The Synoptic Gospels depict Jesus transfigured in his heavenly glory, shining in bright light, something only three apostles are privileged to behold. Destination NBA’s visuals suggest reaching the NBA is a dazzling rarity, an aspirational glory that few souls ever experience. Dinwiddie reminds viewers that there are only “450 spots in the NBA” and even those in the G League are among the best “1,000 players” out of the 8 billion people on Earth. Being a G League player is an astounding achievement. Despite the lack of pomp and posh, to make it to the G League is itself a glory. Yet, for York and his fellow aspirants, the G League’s glory falls short.

The G-Leaguers’ hunger for the NBA—a glory beyond glory—is reminiscent, for Christians, of the beatific vision, the telos of salvation: beholding Christ's glory and being transformed into his likeness fully. This burning desire explains why even life’s best goods seem to fall flat. Humanity possesses a wondrous desire for glory that is to be used and enjoyed in a multiplicity of ways, but always tethered to and ultimately and triumphantly satisfied in God alone. Anything less leaves us thirsty. St. Augustine captured it well: “Our hearts are restless until they rest in you, O Lord.”

For the G Leaguers, there is no rest, only restlessness. The doc is filled with scenes of rugged training; when the players are not in the gym, their downtime is primarily spent lurking in dimly lit hotels, pondering when and if their big break will arrive. This restless yearning can border on idolatry, but it’s also reminiscent of straining toward a high and glorious calling.

Surprisingly, the documentary’s opening showcases the one fleeting moment when a G Leaguer receives the lens flare's glorious aura. York is telling the story of his second NBA game, checking into the contest across from superstar Kevin Durant. York expects Durant to diss him as most pros do to recent call-ups. Instead, Durant honors York’s pilgrimage: “I seen what it took to get here. . . . Congrats.” The visual aura which only shines upon pros during the documentary rests briefly upon York. It’s the light he’ll chase for the rest of the documentary, maybe his career.

No wonder these players keep reaching for this glory despite injury setbacks and bad breaks. For them, basketball is beatific, a site of potential glorious transcendence. Time reveals however that even basketball’s glory is short-lived; bodies and skills atrophy, while the legacies of the greats are slowly forgotten. Christianity teaches us that there is only one beatific glory, the Good to which all other goods are faint echoes: beholding God himself.

How do we grasp this glory? For us, like York, it is only by the virtue of an unexpected spoken word that we are transfigured with glory, placed on a path toward the destination for which our hearts yearn.
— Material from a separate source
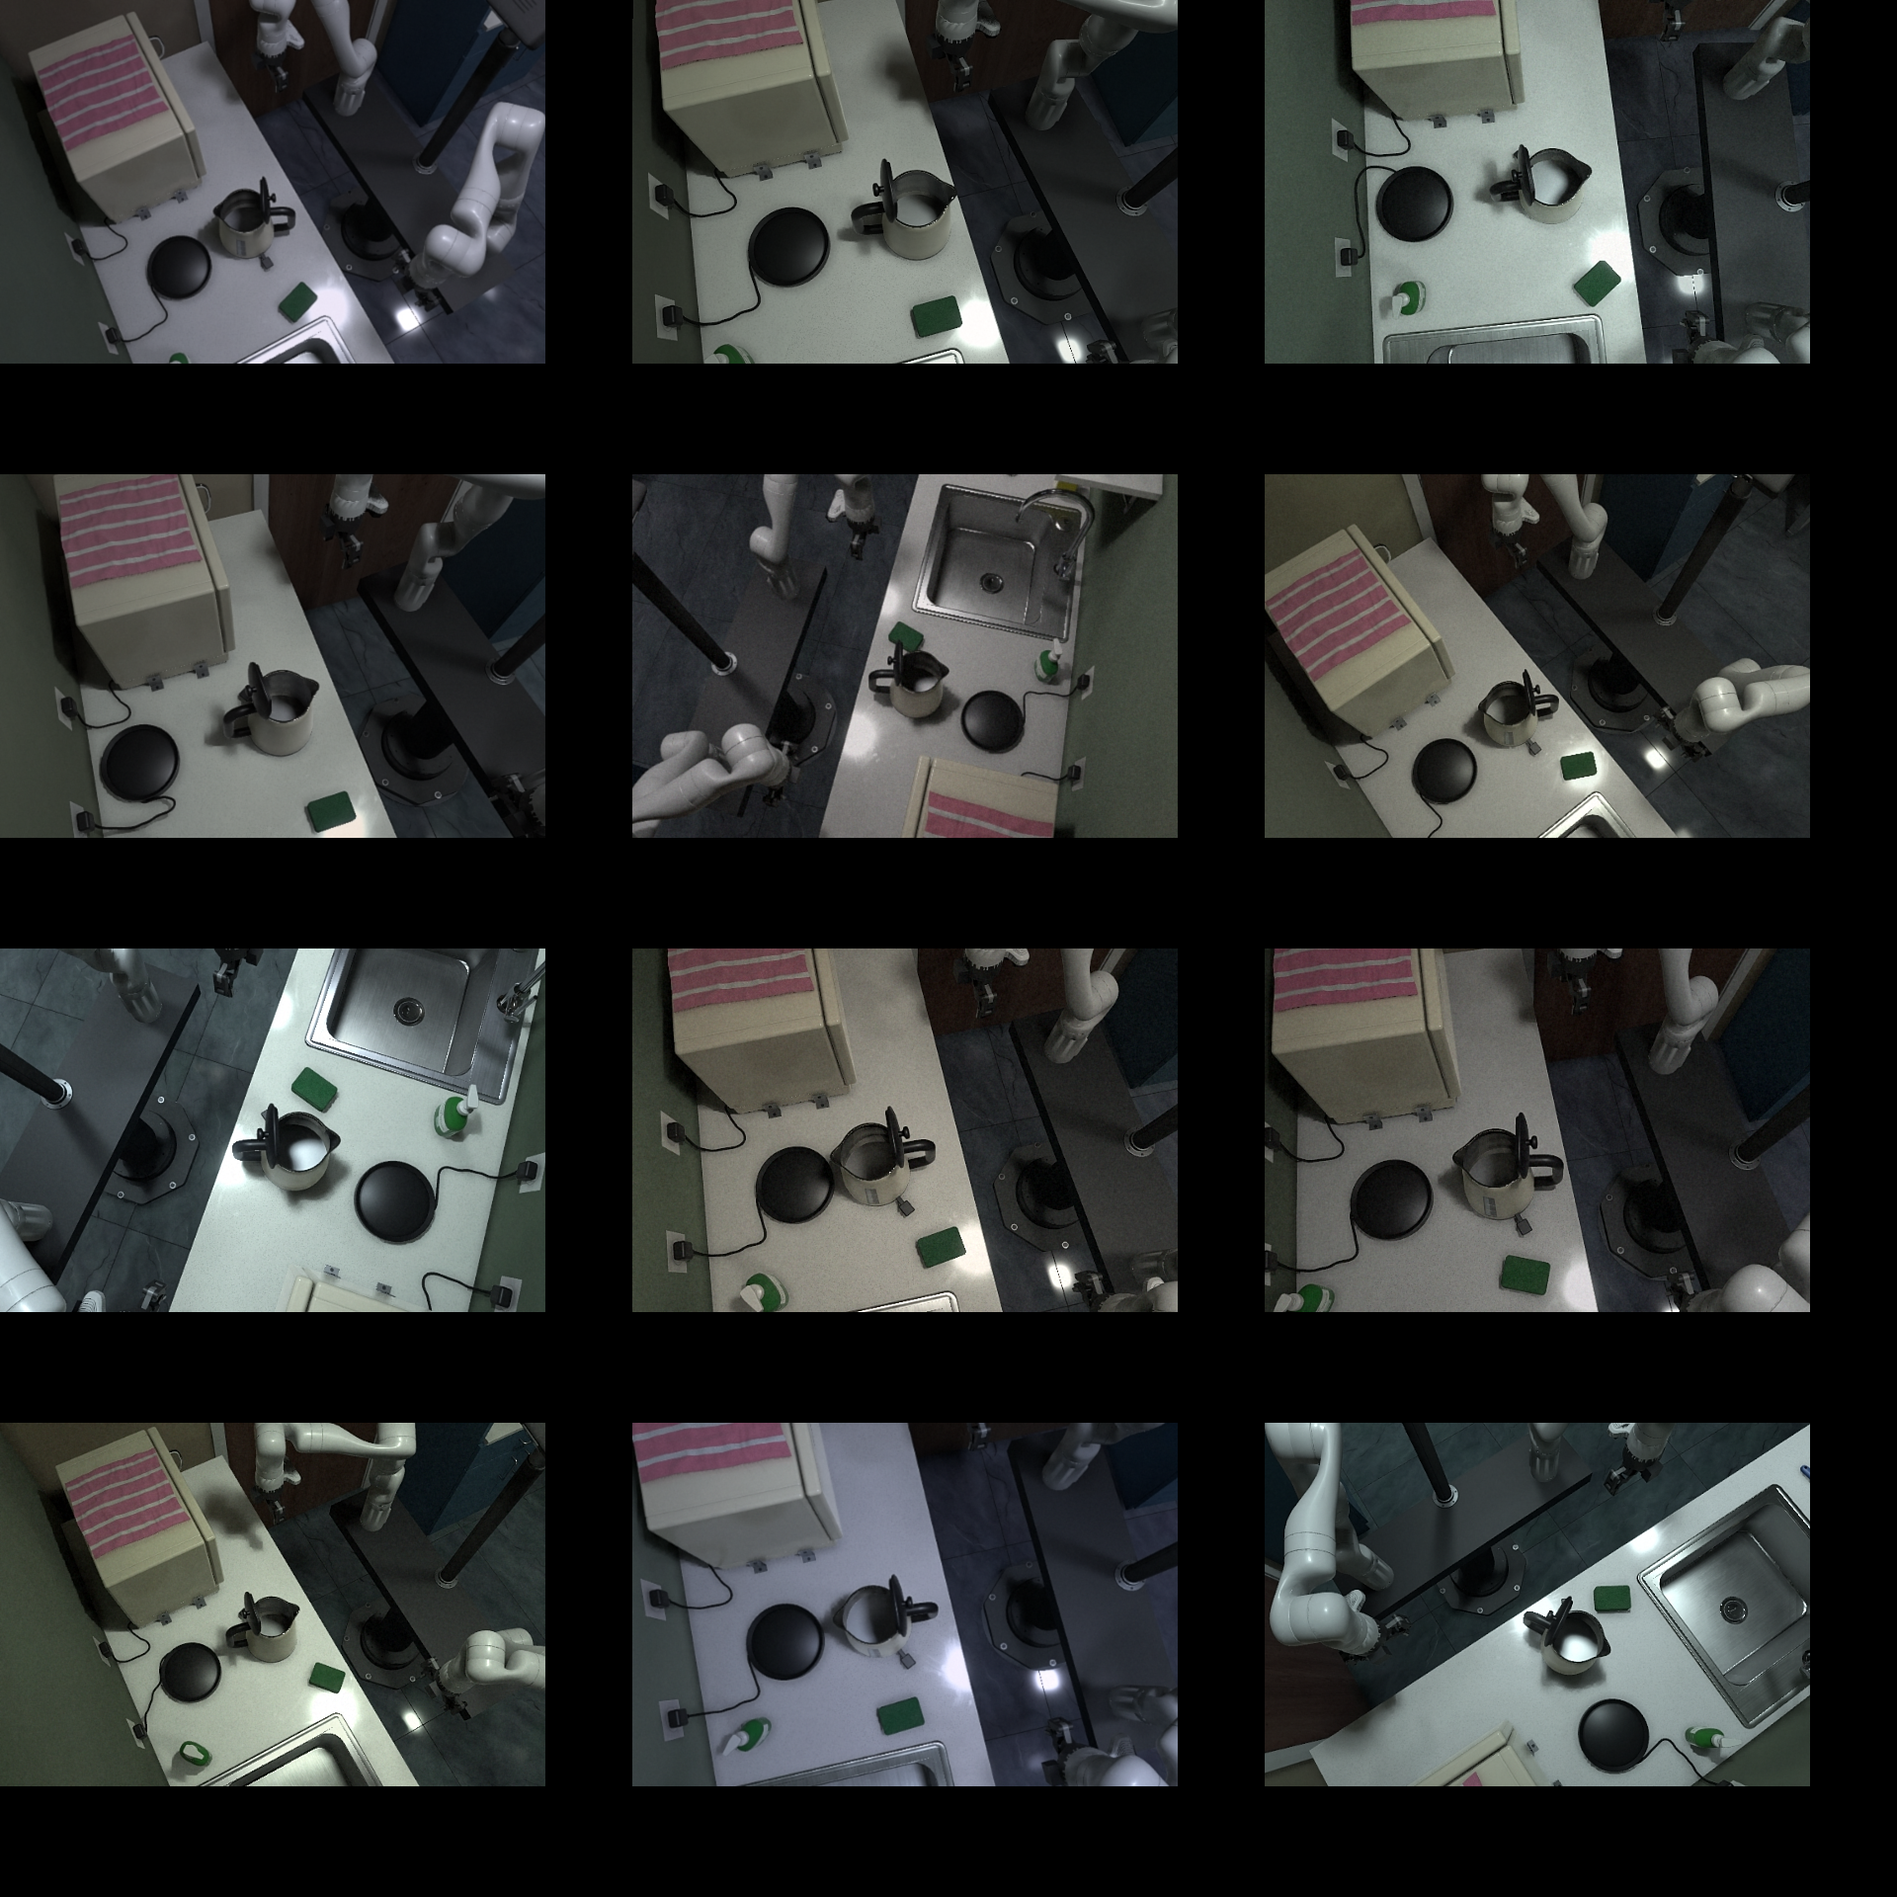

The Apostle Paul proclaims, “For God, who said, ‘Let light shine out of darkness,’ made his light shine in our hearts to give us the light of the knowledge of the glory of God in the face of Christ.” This gospel glory makes us yearn for more: the desire to be fully satisfied by fully beholding our Creator and Redeemer. Reaching this destination requires making peace with a glory hunger—enjoying traces of grace and glory down below in the valley of setbacks and trials—as we wait to ascend to the full, inexhaustible glory of Christ in the life to come.